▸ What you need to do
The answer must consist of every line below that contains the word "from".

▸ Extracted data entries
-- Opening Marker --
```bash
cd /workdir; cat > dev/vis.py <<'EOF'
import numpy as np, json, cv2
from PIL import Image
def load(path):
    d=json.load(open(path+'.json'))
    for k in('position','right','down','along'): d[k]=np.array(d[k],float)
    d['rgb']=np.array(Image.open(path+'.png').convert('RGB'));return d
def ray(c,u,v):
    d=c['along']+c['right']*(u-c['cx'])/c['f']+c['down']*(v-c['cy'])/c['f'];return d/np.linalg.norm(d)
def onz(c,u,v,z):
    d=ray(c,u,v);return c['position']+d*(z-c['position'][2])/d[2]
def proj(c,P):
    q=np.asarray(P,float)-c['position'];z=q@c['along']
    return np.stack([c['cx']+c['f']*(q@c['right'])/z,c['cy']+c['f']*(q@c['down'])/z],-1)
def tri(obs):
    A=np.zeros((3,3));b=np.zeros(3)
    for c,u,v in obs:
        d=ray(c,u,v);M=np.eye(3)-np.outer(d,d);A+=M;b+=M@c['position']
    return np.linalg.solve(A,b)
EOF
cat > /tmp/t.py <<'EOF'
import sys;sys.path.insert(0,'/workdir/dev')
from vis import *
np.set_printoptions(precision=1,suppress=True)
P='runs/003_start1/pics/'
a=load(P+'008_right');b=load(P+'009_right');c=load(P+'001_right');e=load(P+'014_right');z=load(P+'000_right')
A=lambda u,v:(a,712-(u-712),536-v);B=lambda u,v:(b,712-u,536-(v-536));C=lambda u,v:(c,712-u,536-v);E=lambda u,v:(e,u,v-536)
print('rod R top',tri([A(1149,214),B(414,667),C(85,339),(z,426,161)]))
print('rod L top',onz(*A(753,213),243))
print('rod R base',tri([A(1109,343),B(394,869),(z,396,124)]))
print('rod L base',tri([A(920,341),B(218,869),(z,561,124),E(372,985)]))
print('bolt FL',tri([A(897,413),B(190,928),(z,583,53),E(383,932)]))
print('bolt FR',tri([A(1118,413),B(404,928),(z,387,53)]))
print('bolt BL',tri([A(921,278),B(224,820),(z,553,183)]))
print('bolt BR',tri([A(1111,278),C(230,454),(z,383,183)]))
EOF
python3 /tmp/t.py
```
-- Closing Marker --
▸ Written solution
from PIL import Image
from vis import *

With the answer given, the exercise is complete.